Electronics Recycling (E-Waste)


Used electronic equipment contains non-renewable resources such as plastic and precious metals including gold, silver, platinum, nickel, zinc, aluminium and copper. Some can be toxic to the environment if placed in landfill, like lead, mercury, phosphorus and cadmium. These substances can leak into groundwater, contaminate the soil, and enter the food chain. when electronic items are sent to landfill, the valuable resources that were used to make those products are lost forever. This means that new electronic items will continue to require mining for the non-renewable resources they contain.

Almost 99% of the components that make up a computer can be recycled. The metal is 100% recyclable, glass 99% recyclable, and plastic (apart from very small particles) 100% recyclable. Older style televisions, containing cathode ray tubes, contain up to 4 kg of lead and other materials that can be hazardous to the environment if not recycled responsibly.

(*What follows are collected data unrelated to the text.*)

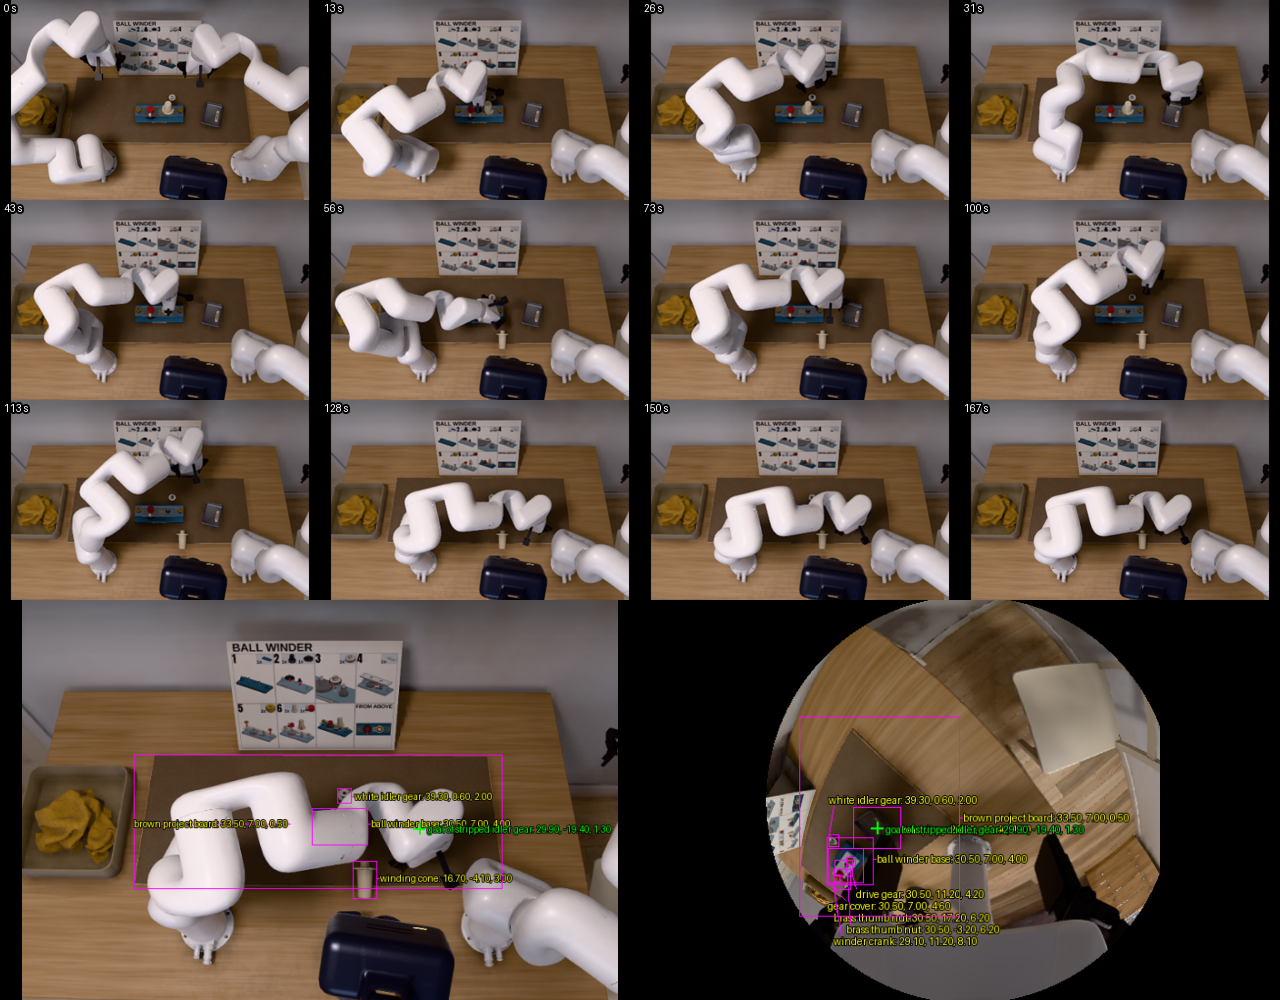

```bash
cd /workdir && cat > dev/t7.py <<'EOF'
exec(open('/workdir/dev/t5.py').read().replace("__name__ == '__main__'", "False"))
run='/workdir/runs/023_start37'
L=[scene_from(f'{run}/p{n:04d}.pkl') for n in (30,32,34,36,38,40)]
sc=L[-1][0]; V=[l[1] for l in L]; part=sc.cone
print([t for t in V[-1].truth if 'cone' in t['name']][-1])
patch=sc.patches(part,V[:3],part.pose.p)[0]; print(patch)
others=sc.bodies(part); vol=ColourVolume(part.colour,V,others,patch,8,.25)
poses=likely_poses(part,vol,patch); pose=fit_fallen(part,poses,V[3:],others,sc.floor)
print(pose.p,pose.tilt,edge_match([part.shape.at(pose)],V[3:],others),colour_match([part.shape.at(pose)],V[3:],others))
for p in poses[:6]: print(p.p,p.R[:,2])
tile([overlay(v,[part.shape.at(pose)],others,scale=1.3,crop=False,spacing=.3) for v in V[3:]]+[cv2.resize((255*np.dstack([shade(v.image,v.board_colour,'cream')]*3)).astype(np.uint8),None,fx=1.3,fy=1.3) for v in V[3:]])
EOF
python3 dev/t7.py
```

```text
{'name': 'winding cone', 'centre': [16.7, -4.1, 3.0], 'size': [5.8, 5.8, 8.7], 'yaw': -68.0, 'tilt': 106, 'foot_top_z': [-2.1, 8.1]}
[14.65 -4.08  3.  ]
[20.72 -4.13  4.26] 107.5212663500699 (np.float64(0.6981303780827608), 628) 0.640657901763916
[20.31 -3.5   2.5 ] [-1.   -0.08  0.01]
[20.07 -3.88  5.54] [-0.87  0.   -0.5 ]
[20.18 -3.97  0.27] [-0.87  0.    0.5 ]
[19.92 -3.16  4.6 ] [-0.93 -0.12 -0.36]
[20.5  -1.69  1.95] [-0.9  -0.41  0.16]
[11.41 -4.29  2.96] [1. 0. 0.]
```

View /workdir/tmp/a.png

More than 90% of the components found in a mobile phone can be recycled, but there are around 22 million o f them stored unused in cupboards and drawers around Australia. If they were all recycled, the greenhouse benefits created would be equal to planting 114,000 trees and the aluminium recovered would be enough to make 1.8 million cans. 

Recycling can also offer cost savings through the avoidance of landfill fees for heavy items such as white goods, and reduced energy bills through the removal of old, inefficient appliances.